I'm pretty sure you got it. But just to clarify what \vec{0A} means.
A vector is an object that has direction and length. Given \vec{0A} = \left(\frac{1}{25}, \frac{1}{10}, \frac{3}{25}\right) this means that you have a vector that starts at position 0, which is \vec 0 = (0,0,0) and then moves to the right out in the x direction by 1/25 then in the y direction by 1/10 and then in the z direction by 3/25. So in x-y-z space, this vector points to something. What does it point to?
Well you know your surface is defined by:
z=\left (\frac{1}{2}-y \right)^2 - x
And you have a vector \vec{0A} = \left(\frac{1}{25}, \frac{1}{10}, \frac{3}{25}\right).

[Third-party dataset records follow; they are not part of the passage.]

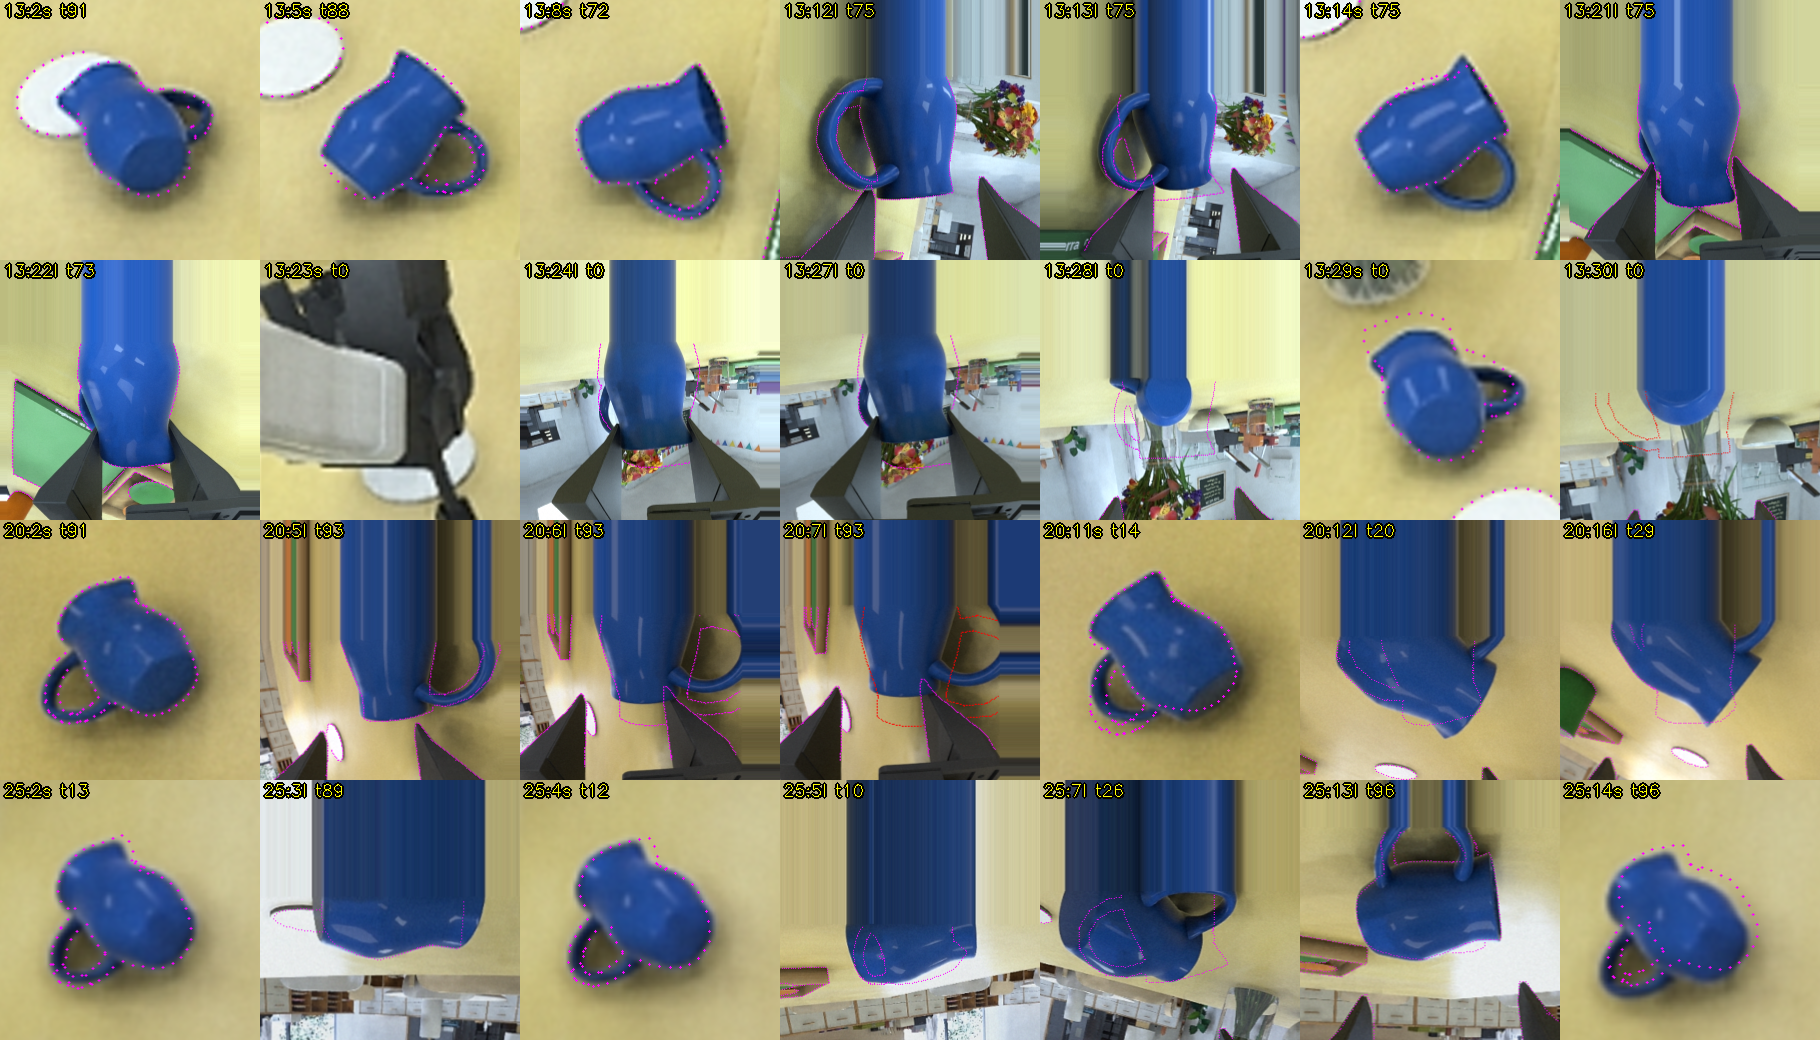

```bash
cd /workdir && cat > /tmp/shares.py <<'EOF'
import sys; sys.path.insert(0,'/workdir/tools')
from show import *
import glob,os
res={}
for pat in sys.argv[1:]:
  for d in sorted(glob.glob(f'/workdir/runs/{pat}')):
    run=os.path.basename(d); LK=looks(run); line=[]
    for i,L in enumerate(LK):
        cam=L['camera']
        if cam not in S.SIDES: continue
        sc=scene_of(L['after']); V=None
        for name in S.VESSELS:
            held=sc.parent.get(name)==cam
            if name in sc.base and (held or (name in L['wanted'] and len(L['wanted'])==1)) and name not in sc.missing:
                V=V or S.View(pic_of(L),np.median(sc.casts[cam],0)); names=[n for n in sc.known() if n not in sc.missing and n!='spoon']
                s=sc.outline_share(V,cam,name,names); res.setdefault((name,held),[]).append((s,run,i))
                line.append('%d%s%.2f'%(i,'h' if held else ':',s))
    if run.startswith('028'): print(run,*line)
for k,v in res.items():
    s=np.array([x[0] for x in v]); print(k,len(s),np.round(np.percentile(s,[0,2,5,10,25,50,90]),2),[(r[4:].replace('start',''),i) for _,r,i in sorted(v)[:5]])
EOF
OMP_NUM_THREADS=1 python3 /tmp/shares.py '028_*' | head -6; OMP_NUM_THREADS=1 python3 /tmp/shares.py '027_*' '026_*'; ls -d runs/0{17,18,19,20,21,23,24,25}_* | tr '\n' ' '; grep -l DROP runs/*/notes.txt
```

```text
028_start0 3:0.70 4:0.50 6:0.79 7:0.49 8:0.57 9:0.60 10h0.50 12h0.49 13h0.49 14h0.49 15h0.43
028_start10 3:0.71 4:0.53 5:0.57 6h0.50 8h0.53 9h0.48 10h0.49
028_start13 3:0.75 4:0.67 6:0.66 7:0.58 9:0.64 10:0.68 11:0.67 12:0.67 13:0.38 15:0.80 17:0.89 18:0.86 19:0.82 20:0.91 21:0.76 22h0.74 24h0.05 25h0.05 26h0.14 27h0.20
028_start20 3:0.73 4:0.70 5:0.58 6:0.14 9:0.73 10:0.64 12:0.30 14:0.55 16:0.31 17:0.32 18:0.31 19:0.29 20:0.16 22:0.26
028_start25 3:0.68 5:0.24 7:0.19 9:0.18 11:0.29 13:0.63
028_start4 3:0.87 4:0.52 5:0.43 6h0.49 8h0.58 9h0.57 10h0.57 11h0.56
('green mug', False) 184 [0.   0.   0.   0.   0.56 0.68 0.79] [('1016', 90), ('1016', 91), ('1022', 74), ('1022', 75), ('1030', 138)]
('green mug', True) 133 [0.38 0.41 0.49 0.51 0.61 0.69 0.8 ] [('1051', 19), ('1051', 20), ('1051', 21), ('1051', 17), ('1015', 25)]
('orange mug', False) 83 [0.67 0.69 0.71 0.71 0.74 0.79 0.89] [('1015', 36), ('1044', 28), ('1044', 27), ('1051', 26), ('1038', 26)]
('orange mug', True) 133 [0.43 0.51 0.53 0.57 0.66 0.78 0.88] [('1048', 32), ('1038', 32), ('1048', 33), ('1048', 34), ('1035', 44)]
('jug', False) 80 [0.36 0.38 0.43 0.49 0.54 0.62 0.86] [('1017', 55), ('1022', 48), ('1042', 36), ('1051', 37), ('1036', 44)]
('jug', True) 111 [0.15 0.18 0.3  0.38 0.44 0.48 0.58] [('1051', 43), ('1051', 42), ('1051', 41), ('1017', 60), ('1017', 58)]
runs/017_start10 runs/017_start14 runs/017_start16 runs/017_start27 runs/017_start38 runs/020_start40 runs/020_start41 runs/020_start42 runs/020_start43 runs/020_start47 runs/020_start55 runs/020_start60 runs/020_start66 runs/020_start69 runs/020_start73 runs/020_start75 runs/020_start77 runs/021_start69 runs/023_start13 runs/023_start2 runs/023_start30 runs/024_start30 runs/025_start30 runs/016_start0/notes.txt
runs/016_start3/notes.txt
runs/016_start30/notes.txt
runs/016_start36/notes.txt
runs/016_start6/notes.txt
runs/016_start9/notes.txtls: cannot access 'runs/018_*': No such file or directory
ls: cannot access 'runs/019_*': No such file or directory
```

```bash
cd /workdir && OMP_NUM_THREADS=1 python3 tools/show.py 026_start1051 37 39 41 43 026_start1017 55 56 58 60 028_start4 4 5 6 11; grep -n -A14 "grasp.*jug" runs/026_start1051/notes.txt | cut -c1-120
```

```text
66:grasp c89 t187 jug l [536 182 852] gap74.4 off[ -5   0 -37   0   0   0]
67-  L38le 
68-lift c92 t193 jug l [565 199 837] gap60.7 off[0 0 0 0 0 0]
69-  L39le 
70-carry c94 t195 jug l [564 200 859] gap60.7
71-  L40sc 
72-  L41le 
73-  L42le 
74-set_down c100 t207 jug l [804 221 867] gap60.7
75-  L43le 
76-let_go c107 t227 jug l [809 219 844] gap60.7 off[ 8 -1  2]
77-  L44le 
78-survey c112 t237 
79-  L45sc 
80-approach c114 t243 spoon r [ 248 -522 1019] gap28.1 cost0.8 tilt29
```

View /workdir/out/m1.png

Which in your coordinate system is:
x = \frac{1}{25}
y = \frac{1}{10}
z = \frac{3}{25}
So if you want to see if the "point" A is actually on your surface. Then the vector must point to an actual element of the set that makes up the surface.
So take your surface:
z=\left (\frac{1}{2}-y \right)^2 - x
then take your vector:
x = \frac{1}{25}
y = \frac{1}{10}
z = \frac{3}{25}
and you get:
z= \left(\frac{1}{2}-\frac{1}{10}\right) ^2 - \frac{1}{25}
z=\left( \frac{2}{5} \right)^2 - \frac{1}{25}
z=\frac{4}{25}-\frac{1}{25}=\frac{3}{25}
So you know the point WILL be on the surface.